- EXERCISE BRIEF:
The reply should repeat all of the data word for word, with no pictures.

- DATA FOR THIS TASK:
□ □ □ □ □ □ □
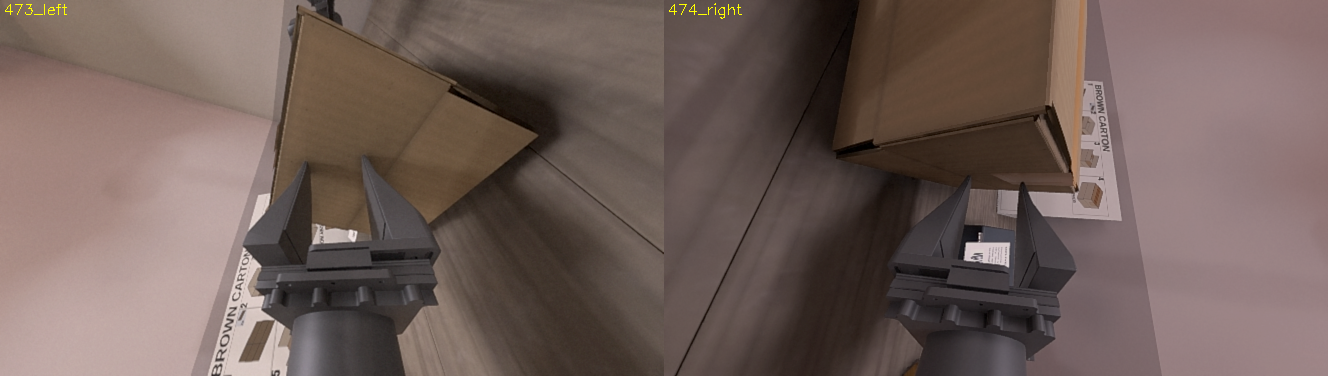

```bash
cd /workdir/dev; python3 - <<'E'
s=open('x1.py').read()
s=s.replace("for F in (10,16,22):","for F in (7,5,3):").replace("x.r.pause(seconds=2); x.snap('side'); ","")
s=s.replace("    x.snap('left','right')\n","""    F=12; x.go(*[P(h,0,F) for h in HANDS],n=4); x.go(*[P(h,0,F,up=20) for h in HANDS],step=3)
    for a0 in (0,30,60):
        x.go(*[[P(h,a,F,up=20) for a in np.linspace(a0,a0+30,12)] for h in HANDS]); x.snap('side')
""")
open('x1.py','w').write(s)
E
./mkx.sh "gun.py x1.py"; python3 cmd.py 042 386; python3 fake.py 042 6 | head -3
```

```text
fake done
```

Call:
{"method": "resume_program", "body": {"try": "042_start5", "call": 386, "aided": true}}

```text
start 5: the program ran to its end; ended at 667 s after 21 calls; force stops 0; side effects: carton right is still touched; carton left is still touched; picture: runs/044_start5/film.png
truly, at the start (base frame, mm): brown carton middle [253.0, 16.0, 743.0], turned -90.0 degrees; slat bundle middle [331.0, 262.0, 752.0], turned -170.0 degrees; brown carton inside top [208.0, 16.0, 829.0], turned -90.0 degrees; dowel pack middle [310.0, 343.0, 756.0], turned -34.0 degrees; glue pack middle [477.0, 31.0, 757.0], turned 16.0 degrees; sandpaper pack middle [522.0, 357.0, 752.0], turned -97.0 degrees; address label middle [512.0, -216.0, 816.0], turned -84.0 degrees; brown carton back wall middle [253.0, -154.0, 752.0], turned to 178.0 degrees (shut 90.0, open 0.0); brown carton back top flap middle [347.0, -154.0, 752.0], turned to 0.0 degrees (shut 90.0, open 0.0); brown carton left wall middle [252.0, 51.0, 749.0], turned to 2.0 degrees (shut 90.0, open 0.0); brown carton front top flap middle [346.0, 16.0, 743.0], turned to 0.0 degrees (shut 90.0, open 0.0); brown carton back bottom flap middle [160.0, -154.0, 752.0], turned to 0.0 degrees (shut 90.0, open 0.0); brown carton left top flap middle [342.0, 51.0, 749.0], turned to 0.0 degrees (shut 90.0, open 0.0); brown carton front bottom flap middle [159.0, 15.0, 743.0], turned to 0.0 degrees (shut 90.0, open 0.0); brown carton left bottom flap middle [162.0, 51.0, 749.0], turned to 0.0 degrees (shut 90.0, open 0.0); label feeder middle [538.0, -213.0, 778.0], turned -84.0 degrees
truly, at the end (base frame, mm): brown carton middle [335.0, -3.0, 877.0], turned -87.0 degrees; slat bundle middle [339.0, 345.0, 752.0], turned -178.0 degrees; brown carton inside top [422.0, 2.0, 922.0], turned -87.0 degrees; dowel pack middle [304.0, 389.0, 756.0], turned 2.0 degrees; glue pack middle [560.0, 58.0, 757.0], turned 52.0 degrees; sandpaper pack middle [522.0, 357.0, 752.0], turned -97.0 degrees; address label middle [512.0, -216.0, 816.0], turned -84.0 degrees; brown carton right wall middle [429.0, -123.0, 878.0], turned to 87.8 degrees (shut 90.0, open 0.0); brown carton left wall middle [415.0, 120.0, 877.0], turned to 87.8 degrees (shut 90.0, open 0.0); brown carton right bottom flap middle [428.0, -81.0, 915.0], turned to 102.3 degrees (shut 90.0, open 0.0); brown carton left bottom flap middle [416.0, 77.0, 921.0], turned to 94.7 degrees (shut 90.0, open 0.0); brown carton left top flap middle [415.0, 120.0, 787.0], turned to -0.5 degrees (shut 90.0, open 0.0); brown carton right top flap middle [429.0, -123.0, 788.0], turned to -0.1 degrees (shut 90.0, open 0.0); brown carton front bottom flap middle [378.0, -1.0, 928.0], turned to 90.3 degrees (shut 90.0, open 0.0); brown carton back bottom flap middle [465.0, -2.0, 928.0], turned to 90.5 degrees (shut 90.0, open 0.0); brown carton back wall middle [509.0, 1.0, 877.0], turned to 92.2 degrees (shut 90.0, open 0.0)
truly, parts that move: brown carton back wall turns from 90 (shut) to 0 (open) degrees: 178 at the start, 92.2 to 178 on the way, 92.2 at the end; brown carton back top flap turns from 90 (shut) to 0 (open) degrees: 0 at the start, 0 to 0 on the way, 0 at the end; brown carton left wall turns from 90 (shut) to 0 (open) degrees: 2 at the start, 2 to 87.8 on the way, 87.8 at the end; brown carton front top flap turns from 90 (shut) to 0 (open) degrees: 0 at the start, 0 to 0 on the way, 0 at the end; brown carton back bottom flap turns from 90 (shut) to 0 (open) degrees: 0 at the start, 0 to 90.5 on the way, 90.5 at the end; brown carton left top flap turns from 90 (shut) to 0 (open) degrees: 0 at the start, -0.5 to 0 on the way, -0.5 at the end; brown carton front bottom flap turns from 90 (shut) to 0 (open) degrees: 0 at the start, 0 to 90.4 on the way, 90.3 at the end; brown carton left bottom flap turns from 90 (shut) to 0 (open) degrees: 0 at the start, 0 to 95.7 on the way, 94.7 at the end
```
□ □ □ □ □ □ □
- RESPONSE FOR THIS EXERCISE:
```bash
cd /workdir/dev; python3 - <<'E'
s=open('x1.py').read()
s=s.replace("for F in (10,16,22):","for F in (7,5,3):").replace("x.r.pause(seconds=2); x.snap('side'); ","")
s=s.replace("    x.snap('left','right')\n","""    F=12; x.go(*[P(h,0,F) for h in HANDS],n=4); x.go(*[P(h,0,F,up=20) for h in HANDS],step=3)
    for a0 in (0,30,60):
        x.go(*[[P(h,a,F,up=20) for a in np.linspace(a0,a0+30,12)] for h in HANDS]); x.snap('side')
""")
open('x1.py','w').write(s)
E
./mkx.sh "gun.py x1.py"; python3 cmd.py 042 386; python3 fake.py 042 6 | head -3
```

```text
fake done
```

Call:
{"method": "resume_program", "body": {"try": "042_start5", "call": 386, "aided": true}}

```text
start 5: the program ran to its end; ended at 667 s after 21 calls; force stops 0; side effects: carton right is still touched; carton left is still touched; picture: runs/044_start5/film.png
truly, at the start (base frame, mm): brown carton middle [253.0, 16.0, 743.0], turned -90.0 degrees; slat bundle middle [331.0, 262.0, 752.0], turned -170.0 degrees; brown carton inside top [208.0, 16.0, 829.0], turned -90.0 degrees; dowel pack middle [310.0, 343.0, 756.0], turned -34.0 degrees; glue pack middle [477.0, 31.0, 757.0], turned 16.0 degrees; sandpaper pack middle [522.0, 357.0, 752.0], turned -97.0 degrees; address label middle [512.0, -216.0, 816.0], turned -84.0 degrees; brown carton back wall middle [253.0, -154.0, 752.0], turned to 178.0 degrees (shut 90.0, open 0.0); brown carton back top flap middle [347.0, -154.0, 752.0], turned to 0.0 degrees (shut 90.0, open 0.0); brown carton left wall middle [252.0, 51.0, 749.0], turned to 2.0 degrees (shut 90.0, open 0.0); brown carton front top flap middle [346.0, 16.0, 743.0], turned to 0.0 degrees (shut 90.0, open 0.0); brown carton back bottom flap middle [160.0, -154.0, 752.0], turned to 0.0 degrees (shut 90.0, open 0.0); brown carton left top flap middle [342.0, 51.0, 749.0], turned to 0.0 degrees (shut 90.0, open 0.0); brown carton front bottom flap middle [159.0, 15.0, 743.0], turned to 0.0 degrees (shut 90.0, open 0.0); brown carton left bottom flap middle [162.0, 51.0, 749.0], turned to 0.0 degrees (shut 90.0, open 0.0); label feeder middle [538.0, -213.0, 778.0], turned -84.0 degrees
truly, at the end (base frame, mm): brown carton middle [335.0, -3.0, 877.0], turned -87.0 degrees; slat bundle middle [339.0, 345.0, 752.0], turned -178.0 degrees; brown carton inside top [422.0, 2.0, 922.0], turned -87.0 degrees; dowel pack middle [304.0, 389.0, 756.0], turned 2.0 degrees; glue pack middle [560.0, 58.0, 757.0], turned 52.0 degrees; sandpaper pack middle [522.0, 357.0, 752.0], turned -97.0 degrees; address label middle [512.0, -216.0, 816.0], turned -84.0 degrees; brown carton right wall middle [429.0, -123.0, 878.0], turned to 87.8 degrees (shut 90.0, open 0.0); brown carton left wall middle [415.0, 120.0, 877.0], turned to 87.8 degrees (shut 90.0, open 0.0); brown carton right bottom flap middle [428.0, -81.0, 915.0], turned to 102.3 degrees (shut 90.0, open 0.0); brown carton left bottom flap middle [416.0, 77.0, 921.0], turned to 94.7 degrees (shut 90.0, open 0.0); brown carton left top flap middle [415.0, 120.0, 787.0], turned to -0.5 degrees (shut 90.0, open 0.0); brown carton right top flap middle [429.0, -123.0, 788.0], turned to -0.1 degrees (shut 90.0, open 0.0); brown carton front bottom flap middle [378.0, -1.0, 928.0], turned to 90.3 degrees (shut 90.0, open 0.0); brown carton back bottom flap middle [465.0, -2.0, 928.0], turned to 90.5 degrees (shut 90.0, open 0.0); brown carton back wall middle [509.0, 1.0, 877.0], turned to 92.2 degrees (shut 90.0, open 0.0)
truly, parts that move: brown carton back wall turns from 90 (shut) to 0 (open) degrees: 178 at the start, 92.2 to 178 on the way, 92.2 at the end; brown carton back top flap turns from 90 (shut) to 0 (open) degrees: 0 at the start, 0 to 0 on the way, 0 at the end; brown carton left wall turns from 90 (shut) to 0 (open) degrees: 2 at the start, 2 to 87.8 on the way, 87.8 at the end; brown carton front top flap turns from 90 (shut) to 0 (open) degrees: 0 at the start, 0 to 0 on the way, 0 at the end; brown carton back bottom flap turns from 90 (shut) to 0 (open) degrees: 0 at the start, 0 to 90.5 on the way, 90.5 at the end; brown carton left top flap turns from 90 (shut) to 0 (open) degrees: 0 at the start, -0.5 to 0 on the way, -0.5 at the end; brown carton front bottom flap turns from 90 (shut) to 0 (open) degrees: 0 at the start, 0 to 90.4 on the way, 90.3 at the end; brown carton left bottom flap turns from 90 (shut) to 0 (open) degrees: 0 at the start, 0 to 95.7 on the way, 94.7 at the end
```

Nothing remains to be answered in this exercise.